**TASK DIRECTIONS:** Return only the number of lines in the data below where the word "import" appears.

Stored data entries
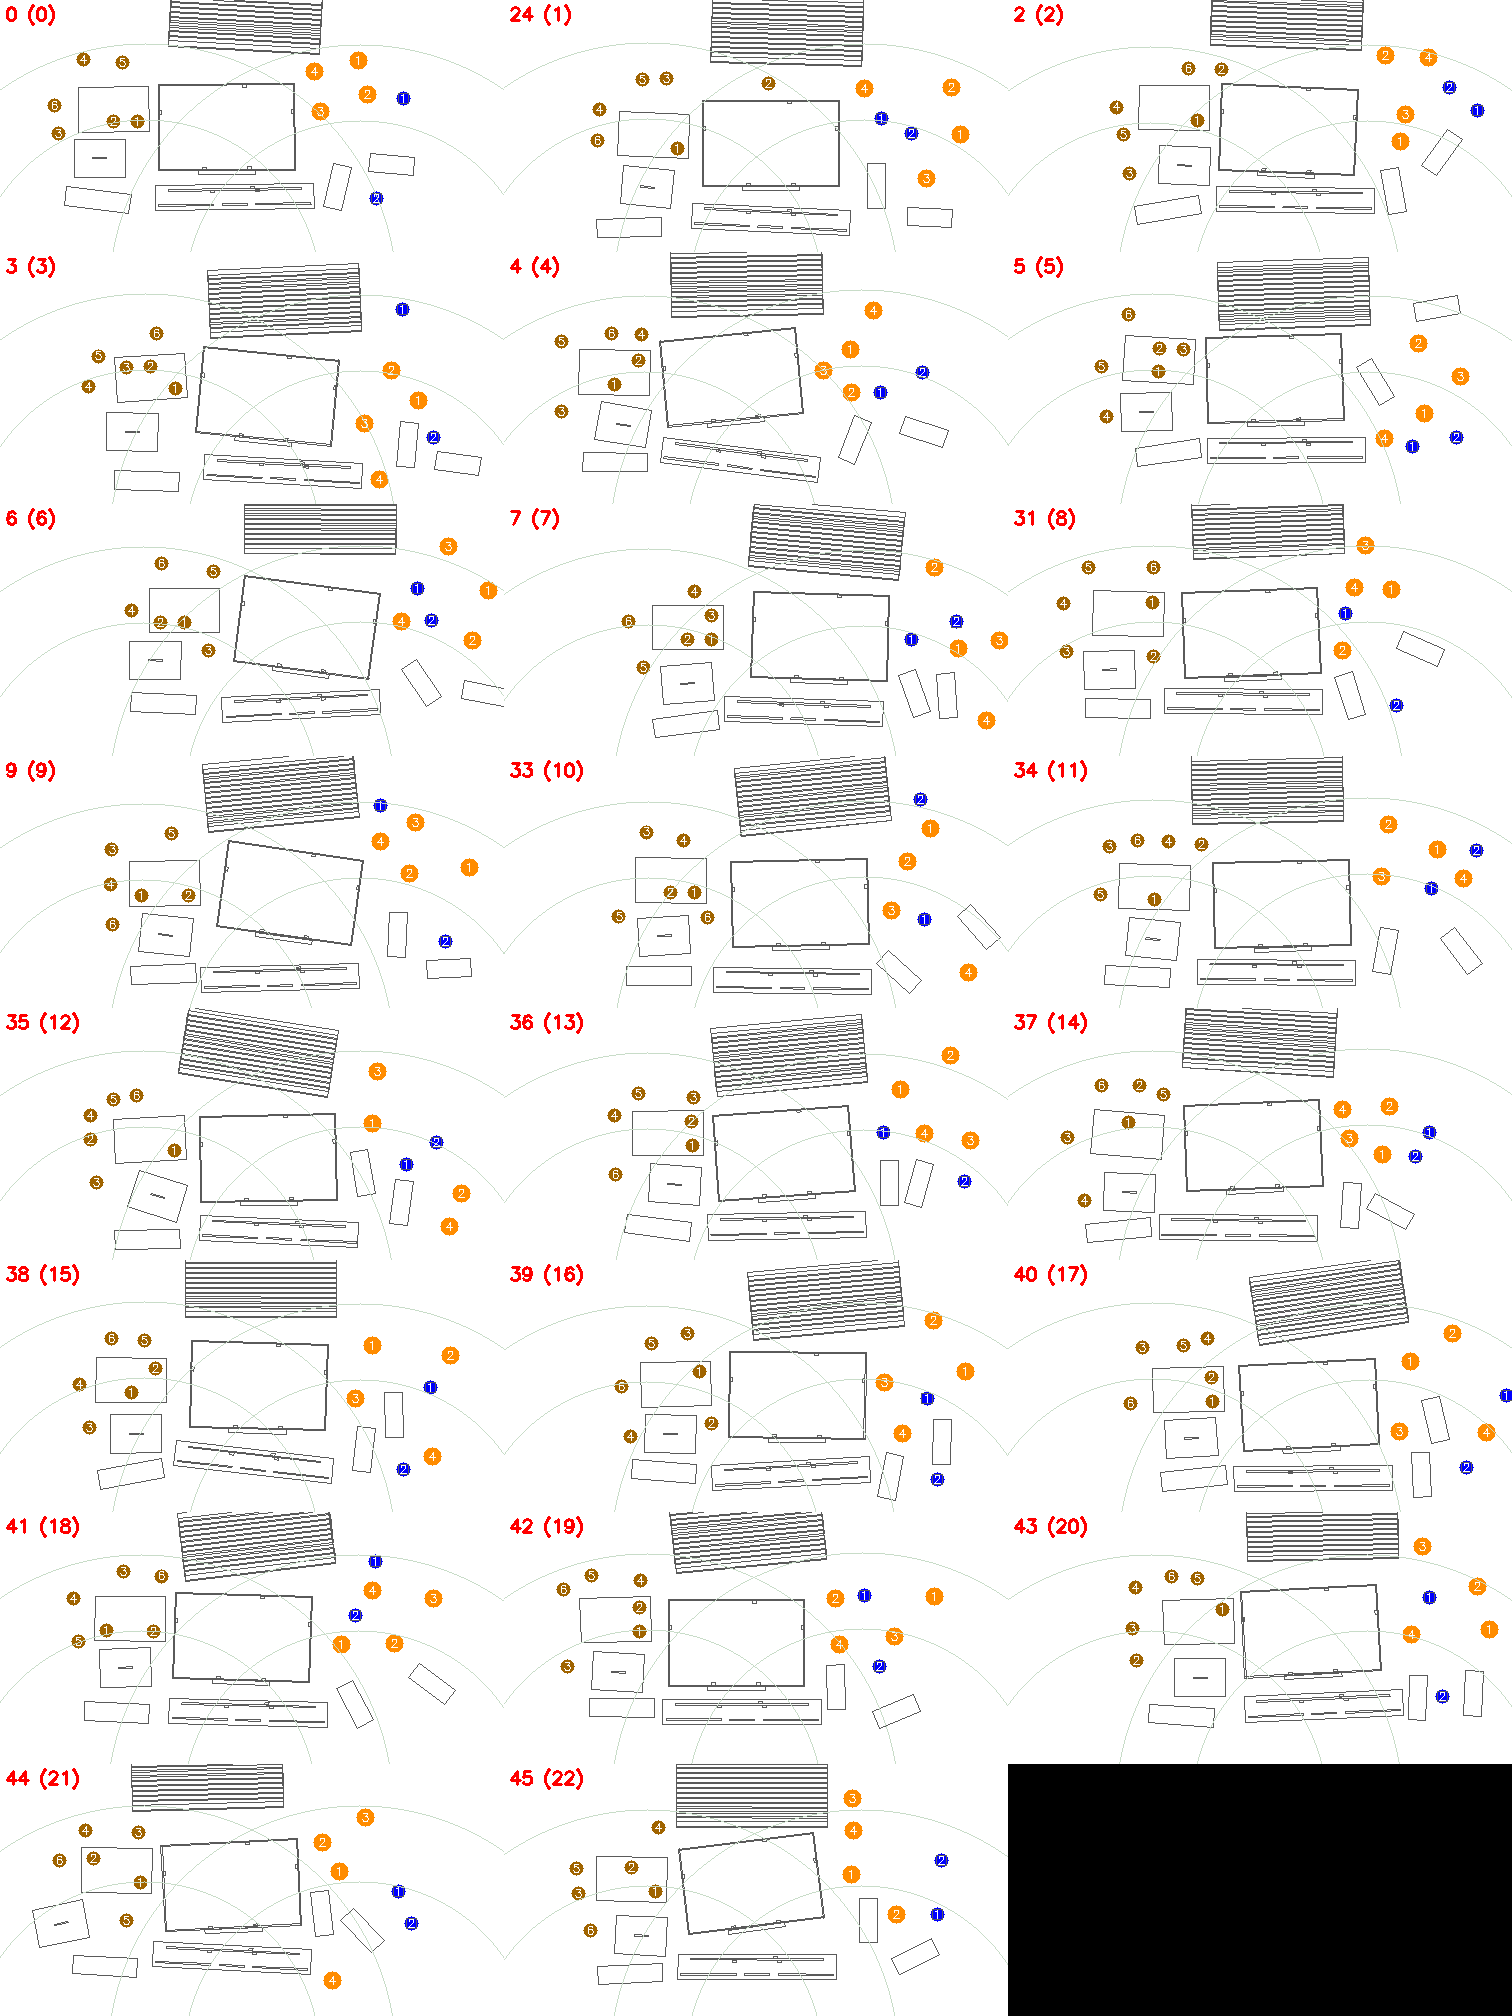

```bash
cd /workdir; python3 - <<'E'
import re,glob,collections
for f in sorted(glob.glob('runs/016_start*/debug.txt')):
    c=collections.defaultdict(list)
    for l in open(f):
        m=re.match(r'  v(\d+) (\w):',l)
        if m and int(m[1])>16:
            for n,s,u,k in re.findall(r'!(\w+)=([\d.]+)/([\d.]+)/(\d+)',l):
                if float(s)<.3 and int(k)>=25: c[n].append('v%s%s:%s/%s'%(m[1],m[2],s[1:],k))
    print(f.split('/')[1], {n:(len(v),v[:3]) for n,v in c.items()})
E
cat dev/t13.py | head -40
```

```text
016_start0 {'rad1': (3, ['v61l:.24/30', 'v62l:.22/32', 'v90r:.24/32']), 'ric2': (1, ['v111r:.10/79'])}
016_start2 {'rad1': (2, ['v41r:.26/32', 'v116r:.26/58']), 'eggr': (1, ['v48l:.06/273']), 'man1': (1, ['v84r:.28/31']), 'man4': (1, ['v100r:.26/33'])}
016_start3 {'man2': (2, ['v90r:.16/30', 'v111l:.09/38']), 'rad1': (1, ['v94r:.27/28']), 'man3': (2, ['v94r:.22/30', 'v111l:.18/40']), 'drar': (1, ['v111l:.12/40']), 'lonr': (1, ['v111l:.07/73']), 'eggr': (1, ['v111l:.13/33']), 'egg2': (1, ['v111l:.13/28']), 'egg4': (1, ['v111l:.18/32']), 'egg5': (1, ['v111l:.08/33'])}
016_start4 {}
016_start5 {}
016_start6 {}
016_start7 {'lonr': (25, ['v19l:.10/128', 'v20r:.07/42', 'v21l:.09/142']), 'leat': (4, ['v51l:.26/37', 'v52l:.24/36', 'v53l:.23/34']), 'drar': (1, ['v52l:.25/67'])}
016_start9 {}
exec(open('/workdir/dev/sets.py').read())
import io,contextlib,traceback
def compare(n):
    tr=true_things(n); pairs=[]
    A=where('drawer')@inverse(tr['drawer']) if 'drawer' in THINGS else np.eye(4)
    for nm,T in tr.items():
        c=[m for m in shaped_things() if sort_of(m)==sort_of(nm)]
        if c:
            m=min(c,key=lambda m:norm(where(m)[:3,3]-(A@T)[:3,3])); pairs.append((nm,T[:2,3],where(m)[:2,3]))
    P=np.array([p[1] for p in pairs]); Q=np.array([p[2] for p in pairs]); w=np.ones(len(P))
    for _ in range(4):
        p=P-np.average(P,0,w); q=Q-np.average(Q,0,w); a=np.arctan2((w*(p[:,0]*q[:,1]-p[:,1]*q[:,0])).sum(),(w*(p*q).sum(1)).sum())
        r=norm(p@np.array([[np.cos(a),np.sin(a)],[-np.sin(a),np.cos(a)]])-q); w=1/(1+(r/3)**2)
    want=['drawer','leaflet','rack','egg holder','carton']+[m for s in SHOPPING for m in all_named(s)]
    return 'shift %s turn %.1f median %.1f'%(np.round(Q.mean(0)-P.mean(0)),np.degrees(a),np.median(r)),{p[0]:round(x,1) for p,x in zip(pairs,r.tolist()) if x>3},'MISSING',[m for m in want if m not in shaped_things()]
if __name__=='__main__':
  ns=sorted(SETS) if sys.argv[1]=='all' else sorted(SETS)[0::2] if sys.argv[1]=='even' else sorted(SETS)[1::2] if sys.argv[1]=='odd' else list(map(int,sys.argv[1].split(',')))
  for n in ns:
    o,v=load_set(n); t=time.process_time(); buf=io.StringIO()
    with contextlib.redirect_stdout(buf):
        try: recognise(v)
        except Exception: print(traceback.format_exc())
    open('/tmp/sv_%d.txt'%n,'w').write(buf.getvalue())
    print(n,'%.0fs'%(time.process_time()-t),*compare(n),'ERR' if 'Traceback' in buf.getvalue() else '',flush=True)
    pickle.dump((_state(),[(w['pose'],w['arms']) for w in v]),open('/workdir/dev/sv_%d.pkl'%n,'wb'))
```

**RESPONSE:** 2